In statistical theory, a pseudolikelihood is an approximation to the joint probability distribution of a collection of random variables. The practical use of this is that it can provide an approximation to the likelihood function of a set of observed data which may either provide a computationally simpler problem for estimation, or may provide a way of obtaining explicit estimates of model parameters.

The pseudolikelihood approach was introduced by Julian Besag in the context of analysing data having spatial dependence.

## Definition

$\Pr(X=x)=\prod _{i}\Pr(X_{i}=x_{i}|X_{j}=x_{j}\ \mathrm {for\ all\ } j\ \mathrm {for\ which} \ \lbrace X_{i},X_{j}\rbrace \in E).$ Here $X$ is a vector of variables, $x$ is a vector of values. The expression $X=x$ above means that each variable $X_{i}$ in the vector $X$ has a corresponding value $x_{i}$ in the vector $x$ . The expression $\Pr(X=x)$ is the probability that the vector of variables $X$ has values equal to the vector $x$ . Because situations can often be described using state variables ranging over a set of possible values, the expression $\Pr(X=x)$ can therefore represent the probability of a certain state among all possible states allowed by the state variables.
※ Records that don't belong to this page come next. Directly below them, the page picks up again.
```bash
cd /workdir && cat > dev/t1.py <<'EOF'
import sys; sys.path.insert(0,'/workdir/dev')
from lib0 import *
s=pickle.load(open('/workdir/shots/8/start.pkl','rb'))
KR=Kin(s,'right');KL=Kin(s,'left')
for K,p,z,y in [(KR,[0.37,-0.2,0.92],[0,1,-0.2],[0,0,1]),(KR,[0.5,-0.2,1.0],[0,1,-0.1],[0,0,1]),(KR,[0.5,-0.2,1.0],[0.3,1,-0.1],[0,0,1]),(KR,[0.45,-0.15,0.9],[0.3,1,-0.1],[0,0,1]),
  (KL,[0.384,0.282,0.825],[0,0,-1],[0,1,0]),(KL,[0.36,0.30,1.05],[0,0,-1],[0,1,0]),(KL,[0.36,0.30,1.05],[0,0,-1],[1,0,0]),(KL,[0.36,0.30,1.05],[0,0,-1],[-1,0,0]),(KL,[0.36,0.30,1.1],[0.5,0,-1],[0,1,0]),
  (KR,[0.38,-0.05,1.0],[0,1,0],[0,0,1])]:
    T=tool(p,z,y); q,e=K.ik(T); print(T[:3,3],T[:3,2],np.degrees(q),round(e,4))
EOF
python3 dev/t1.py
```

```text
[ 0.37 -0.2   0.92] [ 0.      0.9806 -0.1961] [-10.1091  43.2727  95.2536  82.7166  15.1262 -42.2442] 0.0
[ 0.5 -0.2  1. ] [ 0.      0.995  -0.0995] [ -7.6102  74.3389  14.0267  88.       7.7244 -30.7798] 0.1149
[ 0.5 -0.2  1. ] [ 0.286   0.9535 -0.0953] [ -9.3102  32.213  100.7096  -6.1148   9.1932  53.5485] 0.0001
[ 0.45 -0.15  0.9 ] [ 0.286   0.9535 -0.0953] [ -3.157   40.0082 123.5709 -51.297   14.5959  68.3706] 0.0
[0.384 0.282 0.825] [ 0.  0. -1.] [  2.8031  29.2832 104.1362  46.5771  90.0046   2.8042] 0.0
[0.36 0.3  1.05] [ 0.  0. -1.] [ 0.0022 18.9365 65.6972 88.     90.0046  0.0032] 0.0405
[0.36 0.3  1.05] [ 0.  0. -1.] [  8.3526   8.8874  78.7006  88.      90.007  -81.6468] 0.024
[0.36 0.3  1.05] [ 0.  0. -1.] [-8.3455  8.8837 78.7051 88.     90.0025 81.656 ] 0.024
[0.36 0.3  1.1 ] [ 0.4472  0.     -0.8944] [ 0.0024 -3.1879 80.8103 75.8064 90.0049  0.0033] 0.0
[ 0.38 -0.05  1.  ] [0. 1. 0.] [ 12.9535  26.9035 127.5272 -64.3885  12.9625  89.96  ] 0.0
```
The pseudo-log-likelihood is a similar measure derived from the above expression. Thus

$\log \Pr(X=x)=\sum _{i}\log \Pr(X_{i}=x_{i}|X_{j}=x_{j}\ \mathrm {for\ all} \ \lbrace X_{i},X_{j}\rbrace \in E).$ One use of the pseudolikelihood measure is as an approximation for inference about a Markov or Bayesian network, as the pseudolikelihood of an assignment to $X_{i}$ may often be computed more efficiently than the likelihood, particularly when the latter may require marginalization over a large number of variables.

## Properties

Use of the pseudolikelihood in place of the true likelihood function in a maximum likelihood analysis can lead to good estimates, but a straightforward application of the usual likelihood techiques to derive information about estimation uncertainty, or for significance testing, would in general be incorrect.